OUR FARMING PRACTICES

At Brooklyn Grange, we transform bare roofs into ecosystems, and we employ natural farming practices which help those ecosystems thrive with as little human intervention as possible. Farming this way yields harvests packed with nutrients and devoid of chemicals, providing maximal health benefits to every participant in our ecosystem–from the smallest insects to the families who purchase our vegetables.

SOIL

Healthy ecosystems start with healthy soil. Ours was created by a cooperative of mushroom growers in Chester County, PA who blend their spent compost with local inputs like horse manure and balance it with aggregate for drainage and weight (read more about it here). Our soil is a constantly-evolving and living organism, and regular applications of compost, which we make from our own plant waste, food scraps from our events program and several neighboring businesses, are critical to maintaining and building soil health.
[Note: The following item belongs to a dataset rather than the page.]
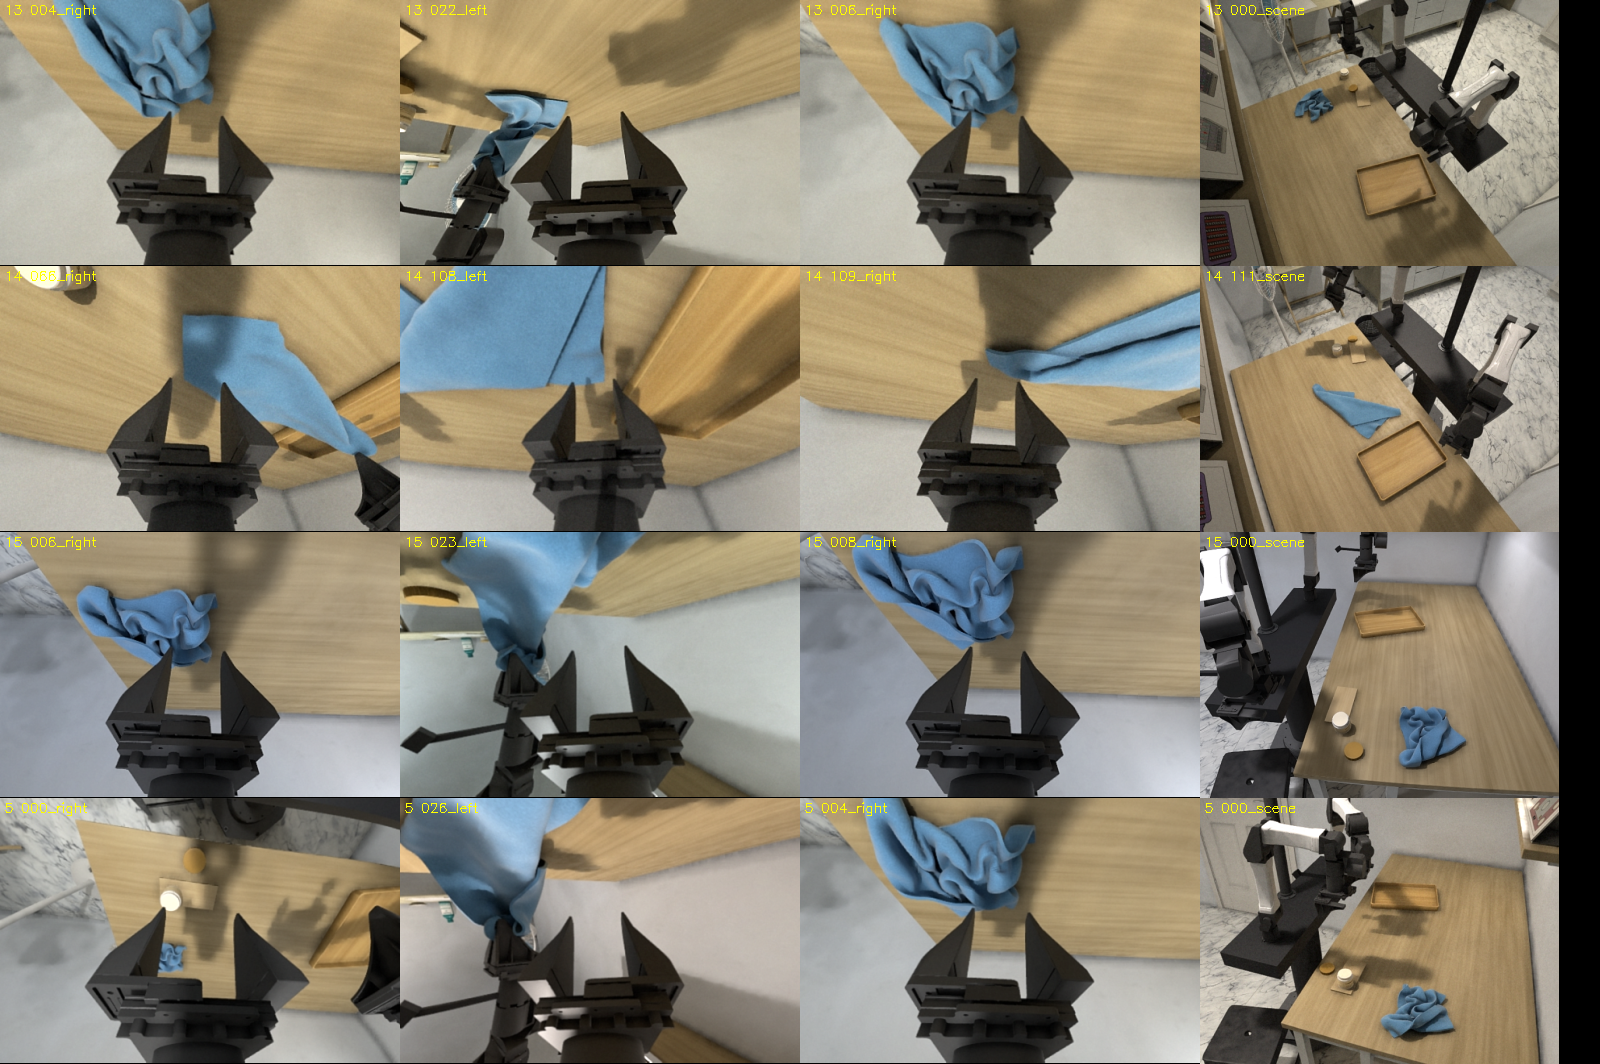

We use organic-approved amendments including fish emulsion, dry NPK blends, potassium nitrate, and Biochar, and we mulch with cocoa husks and wood shavings from neighboring businesses in the Navy Yard. In the winter, we cover crop using oats, clover, peas and vetch to fix nitrogen, prevent erosion and increase organics in the soil. We have also partnered with Cornell University and Skyland USA to test and improve over the years, focusing on water retention, organics retention, and also monitoring buildup of air pollutants over time (we are happy to report that the effects of air pollution on our soil and crops does not impact plant or human health).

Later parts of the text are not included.